Share

Arizona Board of Education Adopts A-F Grading System for Schools

April 24, 2017

Partners

Arizona public schools will get new letter-grade ratings for the first time in three years this fall, and the state will calculate them in ways both different and similar.

Schools will still be graded on an A-F scale under the new accountability system adopted by the Arizona State Board of Education on Monday. The grades, particularly for elementary schools, still will be largely tethered to standardized-testing results.

But the added wrinkles to the new grading rubric — such as including career-technical program completion rates for high-school students — are ones education leaders hope to build on in the coming years to lessen a perceived over-reliance on student test scores.

School letter grades in Arizona wield significant influence on what areas public schools choose to focus on in educating students because of the gravity of their implications. The grades in the past have been tied to funding. Charter schools with repeated low marks are subject to closure. A-grades are highly coveted by schools because of their marketing power.

The board will decide the actual cut scores for each letter grade in the summer.

There will be two different grading rubrics for elementary schools and high schools.

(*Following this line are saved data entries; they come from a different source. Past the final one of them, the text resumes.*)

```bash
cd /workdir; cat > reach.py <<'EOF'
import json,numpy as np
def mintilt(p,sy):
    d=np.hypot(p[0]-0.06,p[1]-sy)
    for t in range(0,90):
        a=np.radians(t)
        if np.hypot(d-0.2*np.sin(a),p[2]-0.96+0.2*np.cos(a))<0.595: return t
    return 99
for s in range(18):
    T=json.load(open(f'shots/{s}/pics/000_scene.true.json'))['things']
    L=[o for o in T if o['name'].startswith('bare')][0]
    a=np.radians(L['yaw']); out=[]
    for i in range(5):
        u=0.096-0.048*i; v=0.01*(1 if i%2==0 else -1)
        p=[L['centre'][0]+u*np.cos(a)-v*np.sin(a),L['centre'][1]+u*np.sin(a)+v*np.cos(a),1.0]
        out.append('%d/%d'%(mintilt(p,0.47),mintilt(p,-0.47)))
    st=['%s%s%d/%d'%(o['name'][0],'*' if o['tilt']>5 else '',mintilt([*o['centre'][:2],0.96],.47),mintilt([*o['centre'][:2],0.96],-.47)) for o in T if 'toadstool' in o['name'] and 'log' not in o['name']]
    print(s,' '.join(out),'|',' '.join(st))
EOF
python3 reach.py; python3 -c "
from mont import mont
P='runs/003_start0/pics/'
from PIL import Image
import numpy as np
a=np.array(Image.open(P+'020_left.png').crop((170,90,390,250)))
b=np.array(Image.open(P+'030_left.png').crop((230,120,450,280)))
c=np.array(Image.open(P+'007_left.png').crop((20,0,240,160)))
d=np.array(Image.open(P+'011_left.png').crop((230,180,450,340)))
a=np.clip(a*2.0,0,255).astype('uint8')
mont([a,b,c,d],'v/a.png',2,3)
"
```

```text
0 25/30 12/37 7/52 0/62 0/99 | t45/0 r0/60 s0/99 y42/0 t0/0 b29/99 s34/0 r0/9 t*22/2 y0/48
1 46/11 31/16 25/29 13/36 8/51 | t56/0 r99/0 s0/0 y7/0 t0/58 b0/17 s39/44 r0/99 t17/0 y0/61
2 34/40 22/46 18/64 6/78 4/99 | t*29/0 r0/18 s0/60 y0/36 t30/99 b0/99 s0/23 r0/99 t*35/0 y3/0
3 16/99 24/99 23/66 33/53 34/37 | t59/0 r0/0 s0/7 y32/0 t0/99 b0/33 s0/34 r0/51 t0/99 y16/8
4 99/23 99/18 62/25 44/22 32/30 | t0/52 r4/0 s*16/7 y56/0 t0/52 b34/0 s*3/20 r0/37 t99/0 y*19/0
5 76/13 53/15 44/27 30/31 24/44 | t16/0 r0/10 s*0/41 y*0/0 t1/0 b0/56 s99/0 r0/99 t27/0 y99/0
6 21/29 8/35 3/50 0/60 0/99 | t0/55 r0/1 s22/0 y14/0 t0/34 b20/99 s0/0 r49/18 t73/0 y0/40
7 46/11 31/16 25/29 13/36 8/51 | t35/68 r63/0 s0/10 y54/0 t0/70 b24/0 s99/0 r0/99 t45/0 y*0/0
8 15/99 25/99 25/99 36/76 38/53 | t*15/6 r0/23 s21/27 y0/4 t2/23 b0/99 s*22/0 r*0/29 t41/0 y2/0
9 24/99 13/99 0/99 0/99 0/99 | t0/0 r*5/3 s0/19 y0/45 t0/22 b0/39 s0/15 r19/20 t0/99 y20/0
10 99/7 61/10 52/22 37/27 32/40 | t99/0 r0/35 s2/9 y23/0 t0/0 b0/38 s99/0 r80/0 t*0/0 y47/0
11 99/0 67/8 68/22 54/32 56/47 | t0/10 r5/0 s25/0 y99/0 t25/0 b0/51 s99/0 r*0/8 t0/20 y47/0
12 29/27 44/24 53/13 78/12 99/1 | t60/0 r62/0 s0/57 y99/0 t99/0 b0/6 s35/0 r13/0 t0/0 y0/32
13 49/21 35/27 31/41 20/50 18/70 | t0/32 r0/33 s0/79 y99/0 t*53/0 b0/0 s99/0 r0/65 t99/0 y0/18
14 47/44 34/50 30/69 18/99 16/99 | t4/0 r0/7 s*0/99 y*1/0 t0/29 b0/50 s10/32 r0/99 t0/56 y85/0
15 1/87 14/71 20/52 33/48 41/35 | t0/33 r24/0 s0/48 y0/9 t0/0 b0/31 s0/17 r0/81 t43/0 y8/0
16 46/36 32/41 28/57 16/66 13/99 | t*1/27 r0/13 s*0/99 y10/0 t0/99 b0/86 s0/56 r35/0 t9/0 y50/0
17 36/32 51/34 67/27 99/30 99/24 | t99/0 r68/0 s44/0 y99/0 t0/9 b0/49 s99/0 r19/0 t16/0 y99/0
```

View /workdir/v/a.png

Here is how Arizona's public elementary schools will be graded:

  • 30 percent of the grade will depend on how well kids perform on AzMERIT, the state's standardized test. Elementary- and high-school students will earn their schools at least partial "points" if they score in any of the test's three highest performance levels: partially proficient, proficient and highly proficient.
  • 50 percent of the grade will be tied to how students improve on AzMERIT. Half of this slice will be calculated by how a student improves compared to their peers. The other half will be calculated by how the student improves on AzMERIT against an expected-growth target.
  • 10 percent of the grade will be determined by how well a school's English-language learners perform and improve on a specialized test, AZELLA.
  • The final 10 percent of elementary school grades — and one of the most obvious difference between the old system — will be based on a pool of "acceleration and readiness" measures. This will be partly determined by chronic absenteeism rates and how many third-grade students a school moves out of the lowest performance level, minimally proficient, on the reading portion of AzMERIT.

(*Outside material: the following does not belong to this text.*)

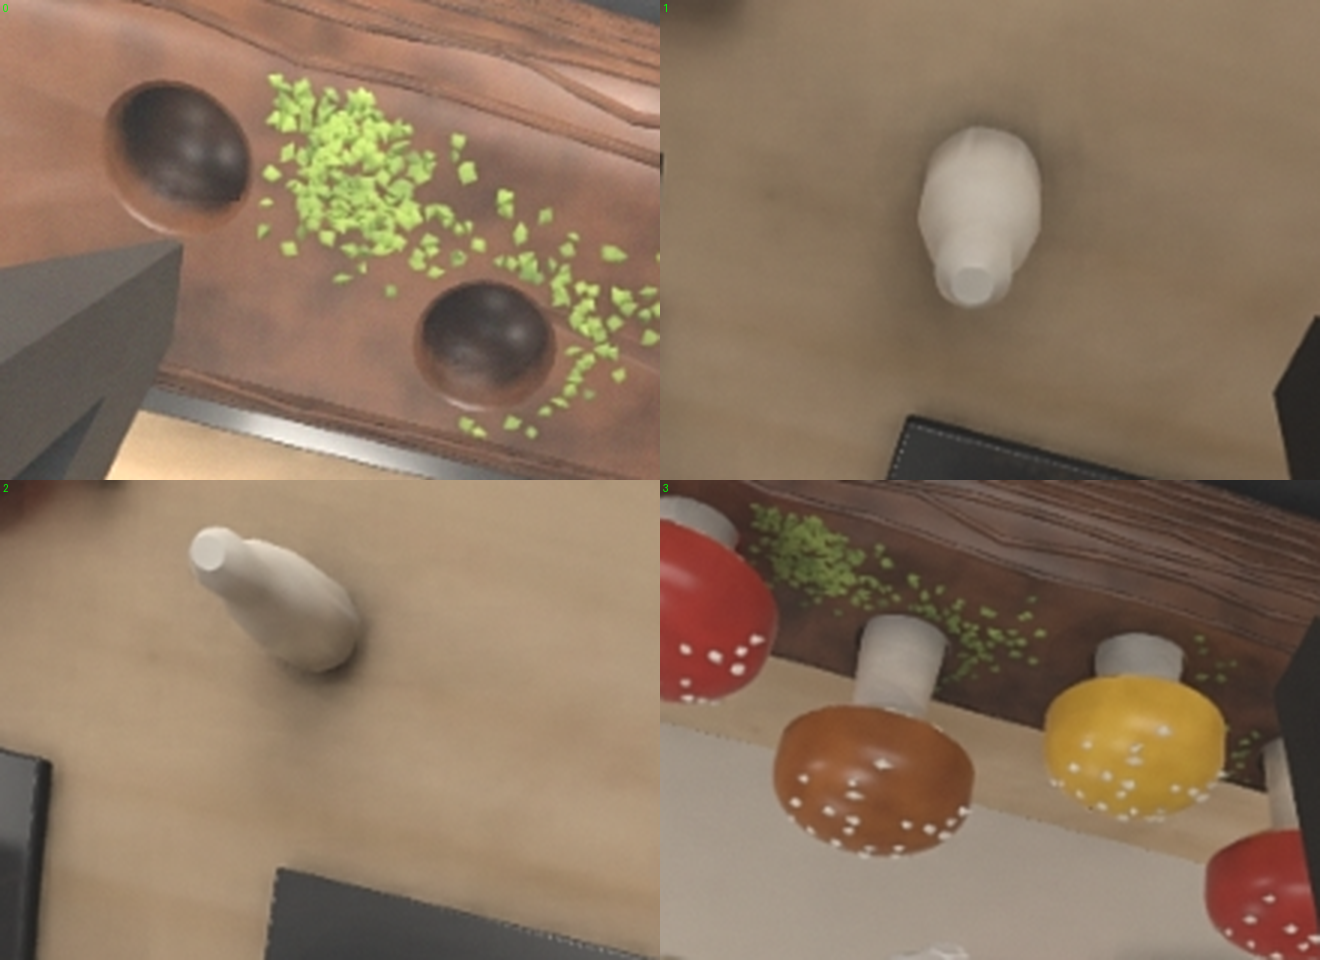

High schools will be graded separately:

  • 30 percent of the grade will be based on AzMERIT scores.
  • Another 20 percent will be determined through how well students improve on the test, which is administered in grades 9-11.
  • Like the elementary rubric, 10 percent of a schools' grade will hinge on English-language learning students' improvement and performance on the AZELLA test.
  • 20 percent of a school's grade will be calculated through new "college and career readiness indicators." As the name suggests, students will be able to get their school points in this category if they meet some of more than a dozen items aimed toward going to college or into a vocational program. This includes: passing an Advanced Placement test, the ACT or SAT or earning an industry-recognized certificate.
  • The final 20 percent of high-school grades will be determined through graduation rates, which statewide have trended upward.

Grading rubric will be revisited

Many education board members and observers at Monday's education board meeting acknowledged that the new system is not perfect but is likely the best option, given the circumstances.

The new grading system will be revisited repeatedly, according to state officials, and aspects of the system could likely be changed.

A capacity crowd of education officials and advocates cheered after Monday's vote.

The state was in a race against time to create a new letter-grade system since it started its work in earnest in September. Arizona is required by state law to issue new letter grades to schools starting this fall. The state hit pause on the grading system in 2014 because of the transition to AzMERIT, a more rigorous standardized test than AIMS, its predecessor.

Many education officials and advocates shared a guiding ideal throughout the process — a desire for a fair, statewide grading system in which every school can get an A grade.

They wanted to weaken the strong correlation between low letter grades and high student poverty found in the old system, which was based almost exclusively on standardized testing.

The education experts and advocates who put in most of the legwork on the new system recognized in the months leading up to Monday's vote the enormity of their task. Several people expressed gratitude for their work Monday.

Public feedback solicited by the state in March mostly advocated for lessening the weight of test scores on the letter-grade calculations.

Valuing growth more than proficiency on AzMERIT should lessen the correlation between grades and student poverty, according to education officials. Those weights could change in the coming years with the hopes that students show continual improvement on AzMERIT.

Tim Carter, vice president of the education board and one of the new system's architects, said the state simply is not yet equipped to use more grading measures that aren't tied to AzMERIT.

Part of it has to do with the data that is available. Education officials signaled interest in including less tangible measures in the grading rubrics, such as arts and physical education and parent satisfaction. But neither the state nor schools collect such information in a uniform and reliable way.

“We simply don’t have some of those data points that we need," Carter said.

Carter said he hoped that the "readiness" buckets in the elementary and high school rubrics become a larger part of grade calculations as schools start documenting the necessary information.